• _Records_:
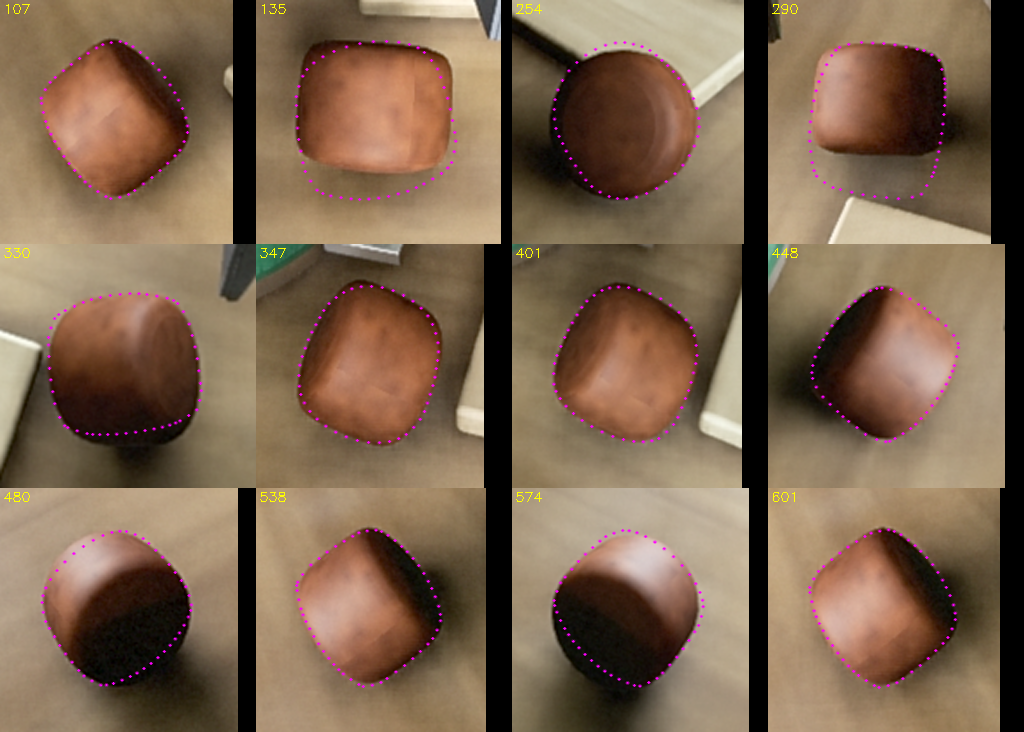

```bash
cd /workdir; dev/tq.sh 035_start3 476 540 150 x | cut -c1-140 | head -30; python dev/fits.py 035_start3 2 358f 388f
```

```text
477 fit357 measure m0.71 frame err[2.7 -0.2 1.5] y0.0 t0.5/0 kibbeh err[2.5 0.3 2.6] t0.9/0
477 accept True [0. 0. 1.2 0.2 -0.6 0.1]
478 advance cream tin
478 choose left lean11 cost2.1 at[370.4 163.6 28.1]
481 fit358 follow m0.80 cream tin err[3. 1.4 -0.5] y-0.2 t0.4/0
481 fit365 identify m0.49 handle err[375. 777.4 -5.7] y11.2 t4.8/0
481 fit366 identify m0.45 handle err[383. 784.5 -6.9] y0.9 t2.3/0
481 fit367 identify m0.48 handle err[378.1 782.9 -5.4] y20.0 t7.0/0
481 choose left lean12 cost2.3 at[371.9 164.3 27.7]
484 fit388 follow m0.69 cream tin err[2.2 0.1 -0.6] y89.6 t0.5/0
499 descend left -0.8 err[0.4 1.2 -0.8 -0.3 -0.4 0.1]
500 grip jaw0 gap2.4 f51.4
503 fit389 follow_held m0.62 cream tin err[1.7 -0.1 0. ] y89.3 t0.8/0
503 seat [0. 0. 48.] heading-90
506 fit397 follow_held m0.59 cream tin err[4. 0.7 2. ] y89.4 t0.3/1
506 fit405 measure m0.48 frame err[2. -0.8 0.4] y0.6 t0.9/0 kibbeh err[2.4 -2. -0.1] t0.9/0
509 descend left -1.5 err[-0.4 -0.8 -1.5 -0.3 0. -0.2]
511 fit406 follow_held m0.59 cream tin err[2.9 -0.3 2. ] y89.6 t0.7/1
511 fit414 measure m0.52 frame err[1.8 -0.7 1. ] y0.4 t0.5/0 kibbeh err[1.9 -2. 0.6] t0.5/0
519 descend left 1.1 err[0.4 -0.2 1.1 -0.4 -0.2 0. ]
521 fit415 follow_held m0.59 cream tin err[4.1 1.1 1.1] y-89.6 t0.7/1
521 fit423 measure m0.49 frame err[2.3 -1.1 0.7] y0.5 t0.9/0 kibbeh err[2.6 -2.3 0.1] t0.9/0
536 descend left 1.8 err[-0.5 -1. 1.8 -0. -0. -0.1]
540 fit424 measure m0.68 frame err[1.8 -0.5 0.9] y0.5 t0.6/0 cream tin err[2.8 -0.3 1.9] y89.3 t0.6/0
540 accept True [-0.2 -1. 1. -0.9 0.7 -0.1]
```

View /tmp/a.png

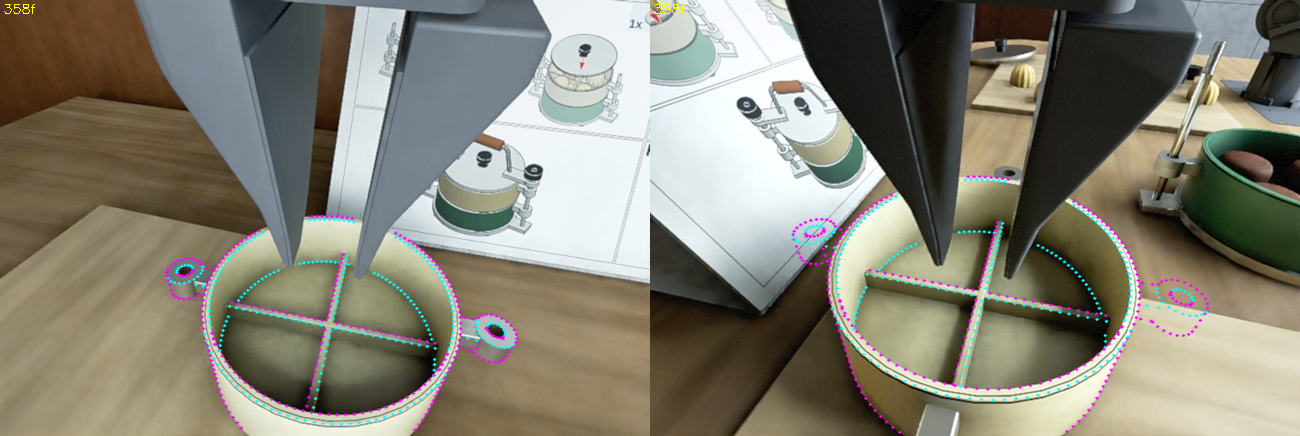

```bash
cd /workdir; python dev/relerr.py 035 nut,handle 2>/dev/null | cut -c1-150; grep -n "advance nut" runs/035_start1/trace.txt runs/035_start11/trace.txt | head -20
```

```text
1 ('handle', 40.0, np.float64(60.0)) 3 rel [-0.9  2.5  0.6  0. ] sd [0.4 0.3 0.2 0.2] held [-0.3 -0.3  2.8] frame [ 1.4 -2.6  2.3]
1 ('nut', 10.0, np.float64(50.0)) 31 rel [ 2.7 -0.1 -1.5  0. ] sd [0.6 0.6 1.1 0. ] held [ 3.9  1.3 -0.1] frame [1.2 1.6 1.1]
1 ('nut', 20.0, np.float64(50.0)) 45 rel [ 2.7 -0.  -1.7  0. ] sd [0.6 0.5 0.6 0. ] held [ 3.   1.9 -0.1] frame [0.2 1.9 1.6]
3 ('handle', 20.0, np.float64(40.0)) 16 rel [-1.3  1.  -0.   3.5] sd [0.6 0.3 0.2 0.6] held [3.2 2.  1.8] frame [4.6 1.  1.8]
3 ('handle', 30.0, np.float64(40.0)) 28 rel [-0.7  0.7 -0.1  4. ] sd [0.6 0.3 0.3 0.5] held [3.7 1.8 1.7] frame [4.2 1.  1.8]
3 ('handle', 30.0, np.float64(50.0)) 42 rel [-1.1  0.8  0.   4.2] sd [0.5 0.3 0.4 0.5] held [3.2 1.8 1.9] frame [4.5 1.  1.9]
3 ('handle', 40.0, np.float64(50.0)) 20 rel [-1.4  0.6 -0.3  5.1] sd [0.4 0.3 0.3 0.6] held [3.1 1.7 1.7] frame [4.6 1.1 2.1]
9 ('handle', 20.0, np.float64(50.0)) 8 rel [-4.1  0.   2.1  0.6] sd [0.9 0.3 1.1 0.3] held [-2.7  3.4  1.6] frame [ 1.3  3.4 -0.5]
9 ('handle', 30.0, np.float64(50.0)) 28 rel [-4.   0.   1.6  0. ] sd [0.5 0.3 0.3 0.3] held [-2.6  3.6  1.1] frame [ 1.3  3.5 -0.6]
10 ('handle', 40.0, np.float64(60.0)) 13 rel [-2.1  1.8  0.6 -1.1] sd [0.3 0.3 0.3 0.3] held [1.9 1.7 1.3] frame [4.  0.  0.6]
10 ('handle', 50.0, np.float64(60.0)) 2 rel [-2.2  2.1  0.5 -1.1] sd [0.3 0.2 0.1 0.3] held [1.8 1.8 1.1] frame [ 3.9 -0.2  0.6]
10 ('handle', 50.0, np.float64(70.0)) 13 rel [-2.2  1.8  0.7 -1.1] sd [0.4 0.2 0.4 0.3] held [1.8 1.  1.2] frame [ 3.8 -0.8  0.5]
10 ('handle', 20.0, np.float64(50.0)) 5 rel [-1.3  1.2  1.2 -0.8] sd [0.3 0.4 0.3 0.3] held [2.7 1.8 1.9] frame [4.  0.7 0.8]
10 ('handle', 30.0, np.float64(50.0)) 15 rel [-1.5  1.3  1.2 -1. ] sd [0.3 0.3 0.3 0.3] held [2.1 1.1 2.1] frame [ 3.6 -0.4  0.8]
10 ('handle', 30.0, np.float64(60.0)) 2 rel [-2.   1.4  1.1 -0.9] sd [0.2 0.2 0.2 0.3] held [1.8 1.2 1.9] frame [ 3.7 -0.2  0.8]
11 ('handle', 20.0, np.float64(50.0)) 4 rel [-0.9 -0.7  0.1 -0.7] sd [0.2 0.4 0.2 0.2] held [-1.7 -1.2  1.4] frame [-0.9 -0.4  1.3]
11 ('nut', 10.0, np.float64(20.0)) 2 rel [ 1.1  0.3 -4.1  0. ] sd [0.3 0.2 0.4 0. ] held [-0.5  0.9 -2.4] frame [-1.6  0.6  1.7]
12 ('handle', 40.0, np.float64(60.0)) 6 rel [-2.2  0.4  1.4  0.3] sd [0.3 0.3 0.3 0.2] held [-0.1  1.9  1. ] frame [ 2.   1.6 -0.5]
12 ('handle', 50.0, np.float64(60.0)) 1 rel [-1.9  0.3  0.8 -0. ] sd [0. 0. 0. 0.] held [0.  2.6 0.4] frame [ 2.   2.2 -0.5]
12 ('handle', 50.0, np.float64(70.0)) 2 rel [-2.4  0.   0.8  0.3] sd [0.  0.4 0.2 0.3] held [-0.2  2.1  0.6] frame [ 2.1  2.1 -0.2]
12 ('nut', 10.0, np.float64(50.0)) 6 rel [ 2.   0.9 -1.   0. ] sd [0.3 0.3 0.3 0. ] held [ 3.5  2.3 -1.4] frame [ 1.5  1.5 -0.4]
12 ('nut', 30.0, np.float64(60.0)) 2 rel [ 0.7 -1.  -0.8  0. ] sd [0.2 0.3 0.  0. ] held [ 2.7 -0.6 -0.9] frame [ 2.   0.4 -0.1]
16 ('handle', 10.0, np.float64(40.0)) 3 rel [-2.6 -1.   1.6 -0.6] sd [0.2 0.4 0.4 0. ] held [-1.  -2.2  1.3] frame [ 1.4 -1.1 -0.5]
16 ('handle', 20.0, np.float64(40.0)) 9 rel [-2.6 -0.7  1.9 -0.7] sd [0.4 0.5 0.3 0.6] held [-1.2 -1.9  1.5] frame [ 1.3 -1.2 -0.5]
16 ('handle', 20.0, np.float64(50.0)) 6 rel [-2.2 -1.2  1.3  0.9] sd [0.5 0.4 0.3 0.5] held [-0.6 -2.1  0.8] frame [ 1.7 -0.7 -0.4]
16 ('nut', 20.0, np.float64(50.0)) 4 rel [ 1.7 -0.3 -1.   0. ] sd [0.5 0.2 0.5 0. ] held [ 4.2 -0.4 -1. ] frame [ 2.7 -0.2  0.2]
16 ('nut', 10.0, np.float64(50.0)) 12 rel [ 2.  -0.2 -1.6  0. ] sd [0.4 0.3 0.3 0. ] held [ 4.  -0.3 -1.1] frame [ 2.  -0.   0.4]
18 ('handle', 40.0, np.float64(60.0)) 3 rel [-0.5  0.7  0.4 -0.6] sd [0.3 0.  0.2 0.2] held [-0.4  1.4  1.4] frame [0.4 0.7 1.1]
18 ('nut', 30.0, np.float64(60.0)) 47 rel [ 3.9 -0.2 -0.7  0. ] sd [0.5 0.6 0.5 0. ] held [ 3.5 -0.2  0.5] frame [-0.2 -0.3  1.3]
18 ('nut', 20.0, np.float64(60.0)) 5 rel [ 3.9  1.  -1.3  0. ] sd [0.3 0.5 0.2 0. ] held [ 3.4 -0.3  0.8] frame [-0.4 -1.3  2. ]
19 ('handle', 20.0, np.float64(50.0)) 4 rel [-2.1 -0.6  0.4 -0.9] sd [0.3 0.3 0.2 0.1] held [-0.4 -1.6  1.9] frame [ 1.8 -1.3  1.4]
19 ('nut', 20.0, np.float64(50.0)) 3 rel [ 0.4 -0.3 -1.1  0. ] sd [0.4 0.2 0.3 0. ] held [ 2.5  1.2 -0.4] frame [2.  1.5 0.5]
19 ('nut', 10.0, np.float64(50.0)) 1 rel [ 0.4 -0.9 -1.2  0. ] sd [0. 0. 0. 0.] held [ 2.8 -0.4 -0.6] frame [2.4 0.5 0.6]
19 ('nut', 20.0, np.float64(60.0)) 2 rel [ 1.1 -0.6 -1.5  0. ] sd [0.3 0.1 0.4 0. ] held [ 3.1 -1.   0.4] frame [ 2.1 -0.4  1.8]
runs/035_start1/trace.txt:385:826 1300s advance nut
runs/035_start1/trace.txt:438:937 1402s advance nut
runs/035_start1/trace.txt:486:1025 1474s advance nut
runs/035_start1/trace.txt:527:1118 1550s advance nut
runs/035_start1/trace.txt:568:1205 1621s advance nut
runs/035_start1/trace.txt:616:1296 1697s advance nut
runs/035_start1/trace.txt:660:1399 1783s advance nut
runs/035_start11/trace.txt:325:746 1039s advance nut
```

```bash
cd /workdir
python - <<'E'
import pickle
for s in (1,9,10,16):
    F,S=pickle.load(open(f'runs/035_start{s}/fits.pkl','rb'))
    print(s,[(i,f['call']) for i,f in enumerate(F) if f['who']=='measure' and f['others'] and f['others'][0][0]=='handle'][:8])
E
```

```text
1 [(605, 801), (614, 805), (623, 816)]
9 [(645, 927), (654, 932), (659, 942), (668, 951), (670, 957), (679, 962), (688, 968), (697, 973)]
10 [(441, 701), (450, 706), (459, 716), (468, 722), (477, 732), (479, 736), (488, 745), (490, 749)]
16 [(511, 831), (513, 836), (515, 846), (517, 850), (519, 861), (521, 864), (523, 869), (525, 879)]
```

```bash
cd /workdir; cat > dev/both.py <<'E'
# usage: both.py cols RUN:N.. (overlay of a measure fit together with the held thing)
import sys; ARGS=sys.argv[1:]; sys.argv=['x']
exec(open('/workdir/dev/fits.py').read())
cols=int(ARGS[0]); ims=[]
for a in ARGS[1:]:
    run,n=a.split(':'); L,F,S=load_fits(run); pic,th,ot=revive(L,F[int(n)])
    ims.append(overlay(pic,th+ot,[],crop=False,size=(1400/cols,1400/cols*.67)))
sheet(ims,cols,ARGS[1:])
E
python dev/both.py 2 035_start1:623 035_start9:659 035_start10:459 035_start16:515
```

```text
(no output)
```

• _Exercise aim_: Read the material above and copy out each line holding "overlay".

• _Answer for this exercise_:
# usage: both.py cols RUN:N.. (overlay of a measure fit together with the held thing)
    ims.append(overlay(pic,th+ot,[],crop=False,size=(1400/cols,1400/cols*.67)))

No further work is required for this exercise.